Ottemperanza per Carta del Docente: il TAR Sardegna accelera con commissario ad acta (TAR Sardegna n. 37 del 16.01.2026)
Principi di diritto (Massima)
In materia di ottemperanza al giudicato del giudice del lavoro che riconosca il diritto del docente alla Carta Elettronica per la formazione, è inammissibile l’opposizione dell’Amministrazione basata su una mera contestazione del diritto accertato. Decorso inutilmente il termine dilatorio di centoventi giorni dalla notifica del titolo esecutivo, il giudice amministrativo deve accogliere il ricorso, ordinare l’esecuzione e può sin da ora nominare un commissario ad acta per il caso di persistente inottemperanza, senza necessità di una nuova istanza di parte.
Il Fatto
Un docente, avendo ottenuto dal Tribunale di Sassari, Sezione Lavoro, una sentenza che accertava il suo diritto alla Carta Elettronica del Docente per gli anni scolastici dal 2019/2020 al 2022/2023, per un importo complessivo di euro 2.000,00, vedeva l’Amministrazione rimanere inerte. Il giudicato, formatosi per mancata impugnazione, non veniva eseguito dal Ministero dell’Istruzione e del Merito. Il docente proponeva quindi ricorso per l’ottemperanza dinanzi al TAR Sardegna, chiedendo l’adozione dei provvedimenti necessari e la nomina di un commissario ad acta per l’ipotesi di ulteriore inadempimento.
La Motivazione della Corte
Il TAR ha rilevato la rituale notifica della sentenza al Ministero in data 2 aprile 2025 e il suo passaggio in giudicato, attestato dalla cancelleria.

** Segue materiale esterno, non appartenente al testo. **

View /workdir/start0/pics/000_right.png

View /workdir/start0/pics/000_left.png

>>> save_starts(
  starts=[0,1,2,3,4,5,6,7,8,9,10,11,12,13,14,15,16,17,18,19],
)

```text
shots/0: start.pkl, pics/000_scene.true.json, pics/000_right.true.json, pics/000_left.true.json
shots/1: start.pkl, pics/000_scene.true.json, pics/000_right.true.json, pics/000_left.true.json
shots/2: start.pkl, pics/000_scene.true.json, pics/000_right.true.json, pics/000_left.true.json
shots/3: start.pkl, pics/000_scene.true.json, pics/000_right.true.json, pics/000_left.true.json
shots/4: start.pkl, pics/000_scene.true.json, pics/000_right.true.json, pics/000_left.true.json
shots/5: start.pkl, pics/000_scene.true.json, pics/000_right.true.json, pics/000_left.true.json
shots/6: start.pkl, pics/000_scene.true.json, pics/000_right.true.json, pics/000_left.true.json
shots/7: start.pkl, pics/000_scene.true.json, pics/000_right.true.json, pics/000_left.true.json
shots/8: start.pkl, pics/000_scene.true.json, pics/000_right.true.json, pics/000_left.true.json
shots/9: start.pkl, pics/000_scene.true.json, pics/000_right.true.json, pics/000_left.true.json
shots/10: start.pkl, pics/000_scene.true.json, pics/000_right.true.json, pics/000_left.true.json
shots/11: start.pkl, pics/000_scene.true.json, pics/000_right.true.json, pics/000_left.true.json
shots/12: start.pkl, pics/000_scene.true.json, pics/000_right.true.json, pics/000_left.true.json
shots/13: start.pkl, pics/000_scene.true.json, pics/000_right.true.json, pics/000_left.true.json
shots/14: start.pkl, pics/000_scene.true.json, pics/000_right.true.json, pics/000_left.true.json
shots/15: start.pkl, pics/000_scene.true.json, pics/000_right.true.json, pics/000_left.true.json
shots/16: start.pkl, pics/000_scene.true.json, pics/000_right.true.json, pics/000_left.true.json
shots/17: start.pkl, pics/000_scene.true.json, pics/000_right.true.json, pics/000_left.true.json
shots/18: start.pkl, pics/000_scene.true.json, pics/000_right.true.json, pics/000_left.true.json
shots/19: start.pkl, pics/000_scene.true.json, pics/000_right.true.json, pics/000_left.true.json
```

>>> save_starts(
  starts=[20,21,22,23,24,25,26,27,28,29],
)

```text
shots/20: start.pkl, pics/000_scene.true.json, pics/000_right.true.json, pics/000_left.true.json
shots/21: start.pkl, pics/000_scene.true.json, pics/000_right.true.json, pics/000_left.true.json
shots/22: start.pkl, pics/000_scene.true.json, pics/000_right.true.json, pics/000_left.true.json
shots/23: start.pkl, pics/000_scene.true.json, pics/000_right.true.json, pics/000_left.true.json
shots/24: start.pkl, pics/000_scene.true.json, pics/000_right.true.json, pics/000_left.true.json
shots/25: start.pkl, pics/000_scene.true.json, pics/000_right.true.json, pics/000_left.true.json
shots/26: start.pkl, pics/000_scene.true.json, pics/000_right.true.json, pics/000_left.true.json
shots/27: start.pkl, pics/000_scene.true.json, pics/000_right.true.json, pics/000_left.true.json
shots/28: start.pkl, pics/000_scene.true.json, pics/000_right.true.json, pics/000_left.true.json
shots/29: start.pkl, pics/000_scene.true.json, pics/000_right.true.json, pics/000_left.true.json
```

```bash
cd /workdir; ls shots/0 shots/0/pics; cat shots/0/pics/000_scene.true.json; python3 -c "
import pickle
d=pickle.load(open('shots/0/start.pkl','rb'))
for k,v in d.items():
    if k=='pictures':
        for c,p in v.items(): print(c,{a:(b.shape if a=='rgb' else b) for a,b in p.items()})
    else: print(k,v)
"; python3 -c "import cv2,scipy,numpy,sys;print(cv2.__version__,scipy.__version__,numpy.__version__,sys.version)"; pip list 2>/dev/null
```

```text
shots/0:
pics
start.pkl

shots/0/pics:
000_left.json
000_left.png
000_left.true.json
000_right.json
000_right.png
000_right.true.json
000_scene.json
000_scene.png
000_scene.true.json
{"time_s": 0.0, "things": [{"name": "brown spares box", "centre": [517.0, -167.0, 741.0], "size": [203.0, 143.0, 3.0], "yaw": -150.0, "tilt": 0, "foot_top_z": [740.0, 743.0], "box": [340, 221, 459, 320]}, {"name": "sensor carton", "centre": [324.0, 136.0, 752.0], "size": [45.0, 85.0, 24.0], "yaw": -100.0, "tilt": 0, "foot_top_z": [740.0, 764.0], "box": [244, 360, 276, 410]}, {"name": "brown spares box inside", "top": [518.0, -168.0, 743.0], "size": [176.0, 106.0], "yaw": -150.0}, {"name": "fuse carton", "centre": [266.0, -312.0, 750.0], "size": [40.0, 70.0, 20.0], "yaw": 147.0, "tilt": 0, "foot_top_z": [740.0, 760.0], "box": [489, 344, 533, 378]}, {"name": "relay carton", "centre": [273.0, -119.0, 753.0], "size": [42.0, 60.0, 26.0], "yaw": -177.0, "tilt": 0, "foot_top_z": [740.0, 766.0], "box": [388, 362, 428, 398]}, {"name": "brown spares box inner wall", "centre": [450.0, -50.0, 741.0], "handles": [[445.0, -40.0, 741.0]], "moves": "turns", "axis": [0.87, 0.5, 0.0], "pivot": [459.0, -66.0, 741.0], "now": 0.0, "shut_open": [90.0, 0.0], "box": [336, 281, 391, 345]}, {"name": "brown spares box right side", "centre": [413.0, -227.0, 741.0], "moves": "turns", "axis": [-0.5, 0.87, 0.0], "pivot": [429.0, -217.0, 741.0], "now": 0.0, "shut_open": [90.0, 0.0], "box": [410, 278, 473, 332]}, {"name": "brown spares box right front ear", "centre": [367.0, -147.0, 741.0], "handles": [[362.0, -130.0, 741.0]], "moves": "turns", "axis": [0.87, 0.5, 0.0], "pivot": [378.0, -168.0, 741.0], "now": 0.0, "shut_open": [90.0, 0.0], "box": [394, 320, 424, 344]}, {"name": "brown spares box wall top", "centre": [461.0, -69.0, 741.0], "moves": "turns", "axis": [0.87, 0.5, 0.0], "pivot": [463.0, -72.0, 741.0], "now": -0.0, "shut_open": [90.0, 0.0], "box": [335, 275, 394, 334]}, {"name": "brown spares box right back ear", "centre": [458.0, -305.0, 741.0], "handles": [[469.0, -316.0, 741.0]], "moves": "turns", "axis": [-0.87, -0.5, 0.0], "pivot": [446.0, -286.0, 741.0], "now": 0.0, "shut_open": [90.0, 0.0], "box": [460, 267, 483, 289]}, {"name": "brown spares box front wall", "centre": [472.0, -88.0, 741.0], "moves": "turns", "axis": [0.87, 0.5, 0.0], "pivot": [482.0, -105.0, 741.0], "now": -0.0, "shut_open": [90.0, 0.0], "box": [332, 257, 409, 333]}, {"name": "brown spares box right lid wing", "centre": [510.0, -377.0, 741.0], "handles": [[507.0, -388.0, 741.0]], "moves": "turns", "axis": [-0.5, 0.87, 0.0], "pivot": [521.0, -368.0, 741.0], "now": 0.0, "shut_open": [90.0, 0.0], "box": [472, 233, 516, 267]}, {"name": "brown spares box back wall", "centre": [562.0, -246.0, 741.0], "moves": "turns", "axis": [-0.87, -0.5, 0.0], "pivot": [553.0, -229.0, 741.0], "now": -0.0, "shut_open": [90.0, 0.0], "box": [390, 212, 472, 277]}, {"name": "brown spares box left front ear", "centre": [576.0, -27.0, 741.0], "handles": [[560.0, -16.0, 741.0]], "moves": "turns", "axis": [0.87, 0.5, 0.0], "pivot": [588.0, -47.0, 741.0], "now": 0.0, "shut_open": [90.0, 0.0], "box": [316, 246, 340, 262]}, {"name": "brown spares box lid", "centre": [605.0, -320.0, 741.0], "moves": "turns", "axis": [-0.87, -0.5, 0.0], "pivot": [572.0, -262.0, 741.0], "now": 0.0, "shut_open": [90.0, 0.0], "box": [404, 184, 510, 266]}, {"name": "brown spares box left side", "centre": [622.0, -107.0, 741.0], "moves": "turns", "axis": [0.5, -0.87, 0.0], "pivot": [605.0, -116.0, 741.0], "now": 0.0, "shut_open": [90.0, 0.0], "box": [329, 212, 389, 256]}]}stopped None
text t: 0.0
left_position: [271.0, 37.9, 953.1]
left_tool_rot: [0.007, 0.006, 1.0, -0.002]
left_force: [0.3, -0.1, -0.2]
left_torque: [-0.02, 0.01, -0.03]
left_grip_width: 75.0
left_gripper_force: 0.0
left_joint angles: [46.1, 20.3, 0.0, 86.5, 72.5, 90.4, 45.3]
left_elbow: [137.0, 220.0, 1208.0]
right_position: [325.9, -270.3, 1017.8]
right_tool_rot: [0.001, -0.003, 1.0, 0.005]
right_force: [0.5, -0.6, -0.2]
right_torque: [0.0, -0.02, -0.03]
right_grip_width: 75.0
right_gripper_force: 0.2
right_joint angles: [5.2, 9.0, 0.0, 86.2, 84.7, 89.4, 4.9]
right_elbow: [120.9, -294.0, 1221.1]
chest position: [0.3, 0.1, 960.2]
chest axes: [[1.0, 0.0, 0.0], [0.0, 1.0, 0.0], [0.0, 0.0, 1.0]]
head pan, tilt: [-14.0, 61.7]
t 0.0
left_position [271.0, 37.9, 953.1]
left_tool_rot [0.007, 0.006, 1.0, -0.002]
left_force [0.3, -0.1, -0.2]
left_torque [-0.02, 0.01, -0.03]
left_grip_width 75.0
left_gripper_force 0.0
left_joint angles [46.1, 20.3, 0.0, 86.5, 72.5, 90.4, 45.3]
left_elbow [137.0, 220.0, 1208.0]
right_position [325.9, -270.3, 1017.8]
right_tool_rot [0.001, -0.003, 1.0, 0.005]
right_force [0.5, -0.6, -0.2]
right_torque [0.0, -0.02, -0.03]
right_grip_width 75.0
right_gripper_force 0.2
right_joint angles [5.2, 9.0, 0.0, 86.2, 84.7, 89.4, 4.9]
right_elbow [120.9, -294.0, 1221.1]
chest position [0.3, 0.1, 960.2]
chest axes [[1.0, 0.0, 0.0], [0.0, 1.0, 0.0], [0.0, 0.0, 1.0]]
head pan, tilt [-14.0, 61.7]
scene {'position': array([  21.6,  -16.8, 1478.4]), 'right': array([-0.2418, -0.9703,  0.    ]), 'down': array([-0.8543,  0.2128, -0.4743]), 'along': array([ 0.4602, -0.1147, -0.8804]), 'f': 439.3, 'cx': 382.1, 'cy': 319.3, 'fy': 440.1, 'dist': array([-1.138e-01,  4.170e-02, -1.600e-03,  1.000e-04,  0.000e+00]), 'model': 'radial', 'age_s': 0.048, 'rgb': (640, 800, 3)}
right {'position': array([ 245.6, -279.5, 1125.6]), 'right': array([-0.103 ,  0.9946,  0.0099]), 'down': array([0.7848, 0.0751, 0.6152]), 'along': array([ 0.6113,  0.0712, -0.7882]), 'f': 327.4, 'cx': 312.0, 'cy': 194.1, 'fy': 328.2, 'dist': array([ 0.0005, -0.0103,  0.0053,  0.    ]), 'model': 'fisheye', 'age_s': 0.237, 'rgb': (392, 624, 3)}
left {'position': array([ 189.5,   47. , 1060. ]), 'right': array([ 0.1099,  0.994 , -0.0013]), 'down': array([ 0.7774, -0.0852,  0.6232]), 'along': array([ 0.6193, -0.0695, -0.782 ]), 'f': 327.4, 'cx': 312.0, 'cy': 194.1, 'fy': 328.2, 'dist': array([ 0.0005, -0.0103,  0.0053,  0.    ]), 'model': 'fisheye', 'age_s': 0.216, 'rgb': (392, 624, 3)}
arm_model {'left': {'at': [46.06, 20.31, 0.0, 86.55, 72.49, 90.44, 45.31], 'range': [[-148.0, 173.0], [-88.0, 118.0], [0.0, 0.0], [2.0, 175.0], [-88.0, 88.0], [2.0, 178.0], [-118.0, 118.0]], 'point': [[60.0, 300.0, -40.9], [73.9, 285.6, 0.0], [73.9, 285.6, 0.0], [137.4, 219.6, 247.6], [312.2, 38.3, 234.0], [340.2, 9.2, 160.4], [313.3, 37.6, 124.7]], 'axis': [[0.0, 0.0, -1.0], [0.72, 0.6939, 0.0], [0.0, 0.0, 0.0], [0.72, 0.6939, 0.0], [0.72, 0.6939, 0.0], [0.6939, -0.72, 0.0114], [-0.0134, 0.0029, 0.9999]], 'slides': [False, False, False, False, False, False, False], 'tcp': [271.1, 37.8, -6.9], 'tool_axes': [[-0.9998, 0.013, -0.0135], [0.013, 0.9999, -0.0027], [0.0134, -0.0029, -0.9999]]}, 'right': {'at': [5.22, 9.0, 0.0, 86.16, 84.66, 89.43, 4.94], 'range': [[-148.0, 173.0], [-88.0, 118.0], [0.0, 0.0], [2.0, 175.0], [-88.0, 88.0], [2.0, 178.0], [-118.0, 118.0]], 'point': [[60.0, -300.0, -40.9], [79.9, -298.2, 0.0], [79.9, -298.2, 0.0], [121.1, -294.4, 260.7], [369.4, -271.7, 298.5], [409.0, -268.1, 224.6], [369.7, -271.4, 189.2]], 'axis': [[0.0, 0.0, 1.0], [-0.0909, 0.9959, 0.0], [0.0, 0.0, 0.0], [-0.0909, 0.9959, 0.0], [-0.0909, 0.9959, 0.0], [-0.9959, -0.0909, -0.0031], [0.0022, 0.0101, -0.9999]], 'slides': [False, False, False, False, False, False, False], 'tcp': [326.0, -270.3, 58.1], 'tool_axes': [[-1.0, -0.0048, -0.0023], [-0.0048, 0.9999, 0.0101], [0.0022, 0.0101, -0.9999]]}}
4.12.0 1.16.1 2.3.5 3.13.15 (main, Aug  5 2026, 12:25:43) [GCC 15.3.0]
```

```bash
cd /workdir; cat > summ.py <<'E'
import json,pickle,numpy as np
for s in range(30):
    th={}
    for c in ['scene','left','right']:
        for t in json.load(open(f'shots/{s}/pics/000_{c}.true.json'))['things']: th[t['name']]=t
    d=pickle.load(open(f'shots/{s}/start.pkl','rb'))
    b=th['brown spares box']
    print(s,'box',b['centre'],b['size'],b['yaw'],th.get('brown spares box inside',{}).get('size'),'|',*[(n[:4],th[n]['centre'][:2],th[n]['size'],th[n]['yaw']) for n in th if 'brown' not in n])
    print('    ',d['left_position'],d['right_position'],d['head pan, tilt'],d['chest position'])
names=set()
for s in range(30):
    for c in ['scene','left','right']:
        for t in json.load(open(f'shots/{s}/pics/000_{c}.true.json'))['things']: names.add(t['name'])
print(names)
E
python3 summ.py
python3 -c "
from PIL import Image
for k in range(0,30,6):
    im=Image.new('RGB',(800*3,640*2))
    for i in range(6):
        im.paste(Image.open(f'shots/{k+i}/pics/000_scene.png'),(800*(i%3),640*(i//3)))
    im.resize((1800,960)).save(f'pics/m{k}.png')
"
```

Constatato l’inutile decorso del termine di centoventi giorni previsto dall’art. 14, comma 1, d.l. n. 669/1996 senza che l’Amministrazione avesse dato esecuzione al titolo, il Collegio ha accolto il ricorso.
La decisione afferma il principio per cui, accertata l’inottemperanza, il giudice dell’ottemperanza deve disporre l’esecuzione. Il TAR ha condannato il Ministero a dare piena esecuzione alla sentenza nel termine di centoventi giorni dalla comunicazione della decisione. Inoltre, per evitare ulteriori ritardi, ha nominato sin d’ora un commissario ad acta nella persona del Responsabile pro tempore della Direzione Generale per gli Ordinamenti Scolastici, con facoltà di delega.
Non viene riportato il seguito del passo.